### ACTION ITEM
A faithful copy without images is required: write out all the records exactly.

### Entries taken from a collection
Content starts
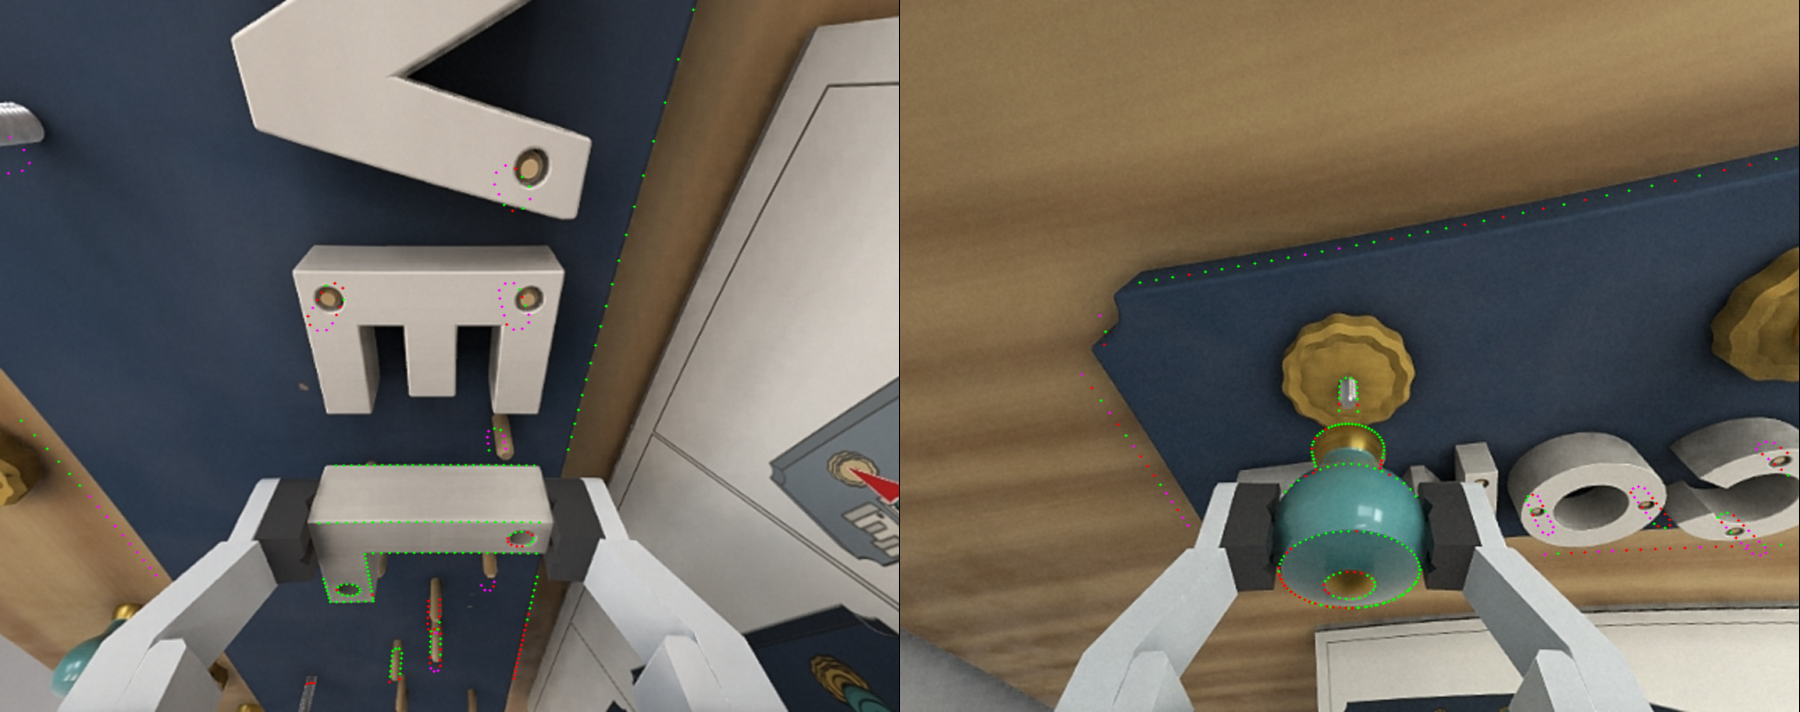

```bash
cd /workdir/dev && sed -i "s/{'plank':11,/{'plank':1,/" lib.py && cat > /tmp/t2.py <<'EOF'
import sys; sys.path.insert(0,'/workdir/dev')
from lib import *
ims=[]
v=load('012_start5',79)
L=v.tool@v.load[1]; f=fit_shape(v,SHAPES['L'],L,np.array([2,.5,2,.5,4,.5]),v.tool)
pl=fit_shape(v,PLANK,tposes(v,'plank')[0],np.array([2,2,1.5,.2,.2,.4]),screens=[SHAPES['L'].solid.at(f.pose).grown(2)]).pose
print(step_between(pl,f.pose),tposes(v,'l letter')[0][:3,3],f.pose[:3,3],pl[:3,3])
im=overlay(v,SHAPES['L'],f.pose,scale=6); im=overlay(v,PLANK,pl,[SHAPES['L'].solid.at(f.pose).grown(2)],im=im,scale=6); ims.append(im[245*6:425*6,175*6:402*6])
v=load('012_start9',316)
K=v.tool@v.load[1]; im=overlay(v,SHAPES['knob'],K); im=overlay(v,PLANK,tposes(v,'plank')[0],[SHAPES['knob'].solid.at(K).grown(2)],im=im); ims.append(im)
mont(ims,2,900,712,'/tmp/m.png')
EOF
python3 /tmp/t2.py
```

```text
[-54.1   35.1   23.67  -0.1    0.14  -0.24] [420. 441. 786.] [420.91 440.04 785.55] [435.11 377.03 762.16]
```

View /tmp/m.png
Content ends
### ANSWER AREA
```bash
cd /workdir/dev && sed -i "s/{'plank':11,/{'plank':1,/" lib.py && cat > /tmp/t2.py <<'EOF'
import sys; sys.path.insert(0,'/workdir/dev')
from lib import *
ims=[]
v=load('012_start5',79)
L=v.tool@v.load[1]; f=fit_shape(v,SHAPES['L'],L,np.array([2,.5,2,.5,4,.5]),v.tool)
pl=fit_shape(v,PLANK,tposes(v,'plank')[0],np.array([2,2,1.5,.2,.2,.4]),screens=[SHAPES['L'].solid.at(f.pose).grown(2)]).pose
print(step_between(pl,f.pose),tposes(v,'l letter')[0][:3,3],f.pose[:3,3],pl[:3,3])
im=overlay(v,SHAPES['L'],f.pose,scale=6); im=overlay(v,PLANK,pl,[SHAPES['L'].solid.at(f.pose).grown(2)],im=im,scale=6); ims.append(im[245*6:425*6,175*6:402*6])
v=load('012_start9',316)
K=v.tool@v.load[1]; im=overlay(v,SHAPES['knob'],K); im=overlay(v,PLANK,tposes(v,'plank')[0],[SHAPES['knob'].solid.at(K).grown(2)],im=im); ims.append(im)
mont(ims,2,900,712,'/tmp/m.png')
EOF
python3 /tmp/t2.py
```

```text
[-54.1   35.1   23.67  -0.1    0.14  -0.24] [420. 441. 786.] [420.91 440.04 785.55] [435.11 377.03 762.16]
```

View /tmp/m.png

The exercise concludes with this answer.